Oltre al passato, e alla celebrazione delle belle giornate di Nardò, si è discusso anche di futuro e dei nuovi ambiziosi obiettivi che il team Primatist vede già all'orizzonte: testare altre tecnologie rispettose dell’ambiente, prima tra tutte l’utilizzo dell’idrogeno e delle celle a combustibile. Al fine di “ripetere” quanto fatto con la monoposto elettrica, la ricerca dovrà occuparsi della miniaturizzazione di tutti i componenti, della loro razionale distribuzione all'interno del veicolo, lasciando inalterata la loro funzionalità. Ancora una volta l'obiettivo impatta contro una limitata disponibilità di risorse. L'atto finale, come già avvenuto per le batterie agli ioni di litio, è legato all’effettuazione di una serie di tentativi di record, per soddisfare la componente prettamente sportiva del team e per fornire una fondamentale certificazione qualitativa ai risultati raggiunti.

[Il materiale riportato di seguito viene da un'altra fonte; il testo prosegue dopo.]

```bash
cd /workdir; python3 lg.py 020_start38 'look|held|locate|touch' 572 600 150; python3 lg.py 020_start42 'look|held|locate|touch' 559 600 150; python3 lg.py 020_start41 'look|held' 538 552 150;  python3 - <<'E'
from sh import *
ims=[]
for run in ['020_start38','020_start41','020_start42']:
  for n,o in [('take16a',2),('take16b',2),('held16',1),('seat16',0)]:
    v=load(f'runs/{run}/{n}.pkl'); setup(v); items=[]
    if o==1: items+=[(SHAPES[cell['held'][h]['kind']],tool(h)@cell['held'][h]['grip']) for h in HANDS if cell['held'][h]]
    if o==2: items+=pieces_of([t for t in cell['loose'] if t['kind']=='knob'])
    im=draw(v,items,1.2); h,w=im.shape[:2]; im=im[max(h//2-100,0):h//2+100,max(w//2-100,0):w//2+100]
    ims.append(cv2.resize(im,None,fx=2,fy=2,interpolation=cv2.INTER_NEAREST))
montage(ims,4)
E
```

Desidero ringraziare le persone che hanno mi hanno permesso di raggiungere risultati così importanti. Primi tra tutti la mia famiglia, che mi ha sostenuto e supportato anche questa ennesima sfida e le aziende coinvolte - ha detto Aghem -. Gli ingegneri progettisti e di pista, tutti i meccanici, i controllori F.I.A. ed i Cronometristi della Federazione Italiana. Il personale di ACI Sport che ha fornito la competenza necessaria per documentare e certificare questi risultati e vederli omologati dalla FIA. Il Nardò Technical Center con tutte le sue maestranze, per aver reso accessibile la pista più bella del mondo e fornito tutti i supporti indispensabili. E un grosso grazie all’ASI. È stata una grande avventura, a dir poco emozionante. Questa sera abbiamo voluto celebrare il percorso fatto, iniziato nel 2016. Un percorso con alti e bassi, pieno di ostacoli, ma che alla fine ha regalato a tutti noi dei risultati storici e incredibili. Adesso stiamo puntando un altro ambizioso obiettivo e, di conseguenza, nuovi record. L'idrogeno è una grande sfida e rappresenta una strada faticosa e in salita, ma noi ci proveremo”.